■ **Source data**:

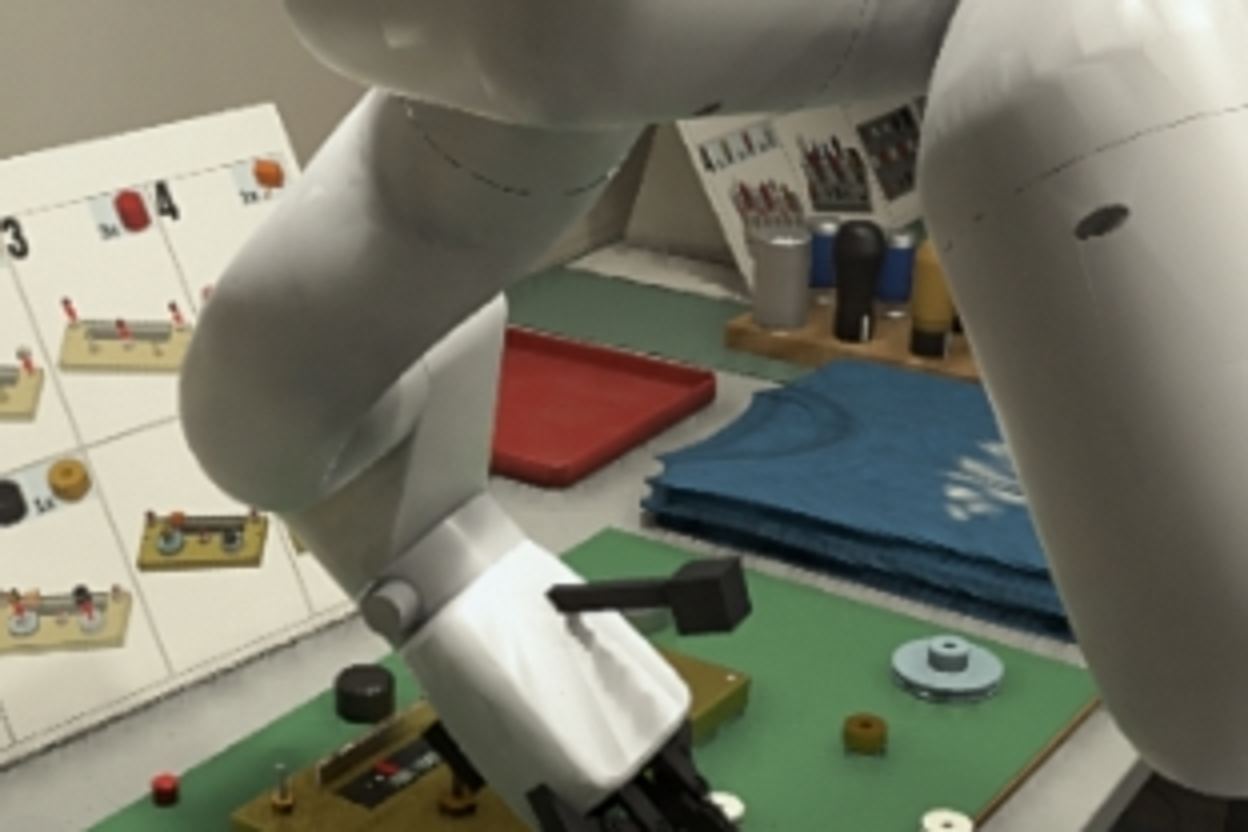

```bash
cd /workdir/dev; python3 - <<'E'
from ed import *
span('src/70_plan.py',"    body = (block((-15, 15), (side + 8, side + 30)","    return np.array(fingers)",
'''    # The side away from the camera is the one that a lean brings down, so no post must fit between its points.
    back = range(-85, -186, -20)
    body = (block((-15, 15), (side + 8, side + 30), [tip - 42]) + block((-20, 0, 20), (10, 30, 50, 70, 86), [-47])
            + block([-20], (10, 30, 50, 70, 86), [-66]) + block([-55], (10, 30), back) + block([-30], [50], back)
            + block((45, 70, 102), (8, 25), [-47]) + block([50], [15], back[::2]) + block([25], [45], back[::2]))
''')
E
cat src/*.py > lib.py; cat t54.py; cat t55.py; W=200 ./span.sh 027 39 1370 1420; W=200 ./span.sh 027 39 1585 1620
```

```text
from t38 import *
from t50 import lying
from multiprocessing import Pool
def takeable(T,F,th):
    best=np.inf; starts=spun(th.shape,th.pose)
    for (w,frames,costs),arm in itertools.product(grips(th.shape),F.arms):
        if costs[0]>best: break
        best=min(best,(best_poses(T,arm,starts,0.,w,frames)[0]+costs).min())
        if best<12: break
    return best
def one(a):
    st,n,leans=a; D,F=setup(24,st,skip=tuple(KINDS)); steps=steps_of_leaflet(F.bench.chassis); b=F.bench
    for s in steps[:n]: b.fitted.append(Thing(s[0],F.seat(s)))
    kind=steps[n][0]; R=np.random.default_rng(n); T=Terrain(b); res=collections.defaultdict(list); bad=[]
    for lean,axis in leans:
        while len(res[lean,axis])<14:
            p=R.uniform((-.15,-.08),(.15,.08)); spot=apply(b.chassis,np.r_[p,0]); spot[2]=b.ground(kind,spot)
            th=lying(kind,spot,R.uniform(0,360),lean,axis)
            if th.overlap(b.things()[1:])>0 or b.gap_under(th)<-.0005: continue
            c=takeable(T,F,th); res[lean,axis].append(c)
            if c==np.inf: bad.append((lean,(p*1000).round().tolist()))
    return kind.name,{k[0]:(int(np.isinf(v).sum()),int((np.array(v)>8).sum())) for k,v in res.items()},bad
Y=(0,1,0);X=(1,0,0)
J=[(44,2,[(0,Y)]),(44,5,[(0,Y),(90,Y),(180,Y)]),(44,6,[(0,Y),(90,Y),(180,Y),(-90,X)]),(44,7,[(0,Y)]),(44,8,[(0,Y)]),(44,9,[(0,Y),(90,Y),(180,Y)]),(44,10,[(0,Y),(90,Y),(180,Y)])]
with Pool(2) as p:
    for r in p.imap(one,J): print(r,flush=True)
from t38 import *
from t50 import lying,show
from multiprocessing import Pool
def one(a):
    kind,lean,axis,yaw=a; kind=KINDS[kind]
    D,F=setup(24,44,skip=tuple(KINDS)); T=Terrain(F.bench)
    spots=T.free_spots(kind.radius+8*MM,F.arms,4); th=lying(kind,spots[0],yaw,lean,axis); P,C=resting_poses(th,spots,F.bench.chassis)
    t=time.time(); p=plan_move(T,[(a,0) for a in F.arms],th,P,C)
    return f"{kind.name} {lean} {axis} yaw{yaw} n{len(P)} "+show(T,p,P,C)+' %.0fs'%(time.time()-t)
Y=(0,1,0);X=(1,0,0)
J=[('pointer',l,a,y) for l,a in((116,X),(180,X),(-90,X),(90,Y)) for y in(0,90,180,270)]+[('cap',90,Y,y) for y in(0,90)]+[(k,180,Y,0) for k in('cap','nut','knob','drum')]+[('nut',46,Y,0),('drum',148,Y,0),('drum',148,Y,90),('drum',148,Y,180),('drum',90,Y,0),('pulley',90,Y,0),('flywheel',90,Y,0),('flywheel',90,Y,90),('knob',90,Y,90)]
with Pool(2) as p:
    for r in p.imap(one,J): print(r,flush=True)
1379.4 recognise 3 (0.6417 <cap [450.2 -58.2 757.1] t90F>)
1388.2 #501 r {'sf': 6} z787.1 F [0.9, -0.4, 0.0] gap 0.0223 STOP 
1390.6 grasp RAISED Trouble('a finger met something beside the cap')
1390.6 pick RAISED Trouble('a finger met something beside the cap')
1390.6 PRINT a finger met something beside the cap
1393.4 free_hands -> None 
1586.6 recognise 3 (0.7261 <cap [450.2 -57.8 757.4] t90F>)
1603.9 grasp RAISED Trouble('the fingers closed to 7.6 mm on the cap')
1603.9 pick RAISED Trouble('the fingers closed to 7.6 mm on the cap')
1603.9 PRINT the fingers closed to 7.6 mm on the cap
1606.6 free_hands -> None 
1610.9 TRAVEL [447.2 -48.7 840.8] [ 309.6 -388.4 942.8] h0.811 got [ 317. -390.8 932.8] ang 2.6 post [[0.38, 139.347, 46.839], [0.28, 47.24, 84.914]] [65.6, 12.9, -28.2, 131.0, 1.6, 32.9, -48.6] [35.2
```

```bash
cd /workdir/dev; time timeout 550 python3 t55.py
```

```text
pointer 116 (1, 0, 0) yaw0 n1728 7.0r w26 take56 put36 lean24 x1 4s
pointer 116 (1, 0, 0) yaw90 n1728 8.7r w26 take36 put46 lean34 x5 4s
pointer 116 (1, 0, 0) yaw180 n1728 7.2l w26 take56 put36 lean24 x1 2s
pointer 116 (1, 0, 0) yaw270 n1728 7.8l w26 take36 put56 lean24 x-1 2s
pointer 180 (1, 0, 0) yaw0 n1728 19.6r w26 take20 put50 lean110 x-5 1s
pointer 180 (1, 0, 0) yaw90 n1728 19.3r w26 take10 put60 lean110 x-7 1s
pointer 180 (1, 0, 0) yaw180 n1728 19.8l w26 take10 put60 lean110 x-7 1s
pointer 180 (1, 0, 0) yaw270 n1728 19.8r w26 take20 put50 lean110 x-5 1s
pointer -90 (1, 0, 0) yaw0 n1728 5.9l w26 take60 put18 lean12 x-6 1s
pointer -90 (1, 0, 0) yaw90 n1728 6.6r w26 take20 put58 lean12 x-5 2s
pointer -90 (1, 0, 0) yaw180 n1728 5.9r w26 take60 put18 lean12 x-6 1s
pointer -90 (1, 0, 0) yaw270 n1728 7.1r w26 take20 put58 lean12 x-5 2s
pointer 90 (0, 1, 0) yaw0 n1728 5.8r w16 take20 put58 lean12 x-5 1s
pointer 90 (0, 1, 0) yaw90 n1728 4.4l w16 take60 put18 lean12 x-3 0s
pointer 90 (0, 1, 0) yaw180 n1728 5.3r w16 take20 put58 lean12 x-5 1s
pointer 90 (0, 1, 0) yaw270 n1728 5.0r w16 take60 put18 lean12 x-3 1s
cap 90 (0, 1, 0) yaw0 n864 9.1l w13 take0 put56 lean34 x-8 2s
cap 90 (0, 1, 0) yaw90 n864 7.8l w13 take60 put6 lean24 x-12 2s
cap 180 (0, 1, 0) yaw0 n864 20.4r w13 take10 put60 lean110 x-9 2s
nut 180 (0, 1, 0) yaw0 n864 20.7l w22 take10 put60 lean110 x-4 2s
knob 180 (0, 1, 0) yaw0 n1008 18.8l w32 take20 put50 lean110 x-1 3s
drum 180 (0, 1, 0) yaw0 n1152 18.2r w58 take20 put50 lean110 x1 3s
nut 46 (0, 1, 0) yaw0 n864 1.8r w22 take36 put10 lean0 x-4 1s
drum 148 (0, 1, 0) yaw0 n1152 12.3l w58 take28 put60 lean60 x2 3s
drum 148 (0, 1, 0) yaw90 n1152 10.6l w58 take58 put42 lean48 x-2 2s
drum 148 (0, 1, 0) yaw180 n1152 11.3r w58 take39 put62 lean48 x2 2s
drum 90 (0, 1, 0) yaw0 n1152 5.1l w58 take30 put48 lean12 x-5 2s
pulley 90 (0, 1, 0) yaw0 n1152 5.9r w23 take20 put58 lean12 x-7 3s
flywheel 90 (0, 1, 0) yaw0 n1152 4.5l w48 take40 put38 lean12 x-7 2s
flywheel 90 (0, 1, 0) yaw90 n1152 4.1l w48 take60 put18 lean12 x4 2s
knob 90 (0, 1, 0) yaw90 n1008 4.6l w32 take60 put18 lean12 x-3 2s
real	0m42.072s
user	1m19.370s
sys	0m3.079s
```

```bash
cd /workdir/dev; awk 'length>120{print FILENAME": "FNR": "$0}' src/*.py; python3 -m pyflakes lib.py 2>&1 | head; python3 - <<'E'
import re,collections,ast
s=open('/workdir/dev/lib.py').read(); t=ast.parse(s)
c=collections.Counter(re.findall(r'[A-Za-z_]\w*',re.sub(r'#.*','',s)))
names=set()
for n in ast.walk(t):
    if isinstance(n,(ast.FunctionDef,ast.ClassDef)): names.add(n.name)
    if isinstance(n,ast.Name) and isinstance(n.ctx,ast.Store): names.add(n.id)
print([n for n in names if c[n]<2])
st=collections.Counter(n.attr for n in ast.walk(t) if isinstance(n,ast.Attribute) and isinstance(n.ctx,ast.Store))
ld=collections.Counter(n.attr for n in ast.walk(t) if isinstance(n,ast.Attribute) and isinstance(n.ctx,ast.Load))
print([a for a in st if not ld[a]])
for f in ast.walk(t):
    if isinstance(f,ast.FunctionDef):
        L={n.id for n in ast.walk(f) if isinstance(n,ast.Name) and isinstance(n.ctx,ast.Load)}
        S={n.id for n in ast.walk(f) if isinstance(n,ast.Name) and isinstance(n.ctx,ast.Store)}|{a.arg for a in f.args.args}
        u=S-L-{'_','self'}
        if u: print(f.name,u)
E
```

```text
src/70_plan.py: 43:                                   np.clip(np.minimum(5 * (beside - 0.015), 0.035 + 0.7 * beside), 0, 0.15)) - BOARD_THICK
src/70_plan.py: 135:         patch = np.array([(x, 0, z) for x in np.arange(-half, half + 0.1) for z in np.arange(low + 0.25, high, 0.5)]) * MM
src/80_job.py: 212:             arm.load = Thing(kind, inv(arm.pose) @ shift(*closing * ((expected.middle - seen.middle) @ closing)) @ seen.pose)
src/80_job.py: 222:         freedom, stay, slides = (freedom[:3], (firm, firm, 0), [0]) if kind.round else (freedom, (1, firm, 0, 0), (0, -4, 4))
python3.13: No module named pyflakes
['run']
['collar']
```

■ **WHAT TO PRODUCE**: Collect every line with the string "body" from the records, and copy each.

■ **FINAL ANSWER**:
span('src/70_plan.py',"    body = (block((-15, 15), (side + 8, side + 30)","    return np.array(fingers)",
    body = (block((-15, 15), (side + 8, side + 30), [tip - 42]) + block((-20, 0, 20), (10, 30, 50, 70, 86), [-47])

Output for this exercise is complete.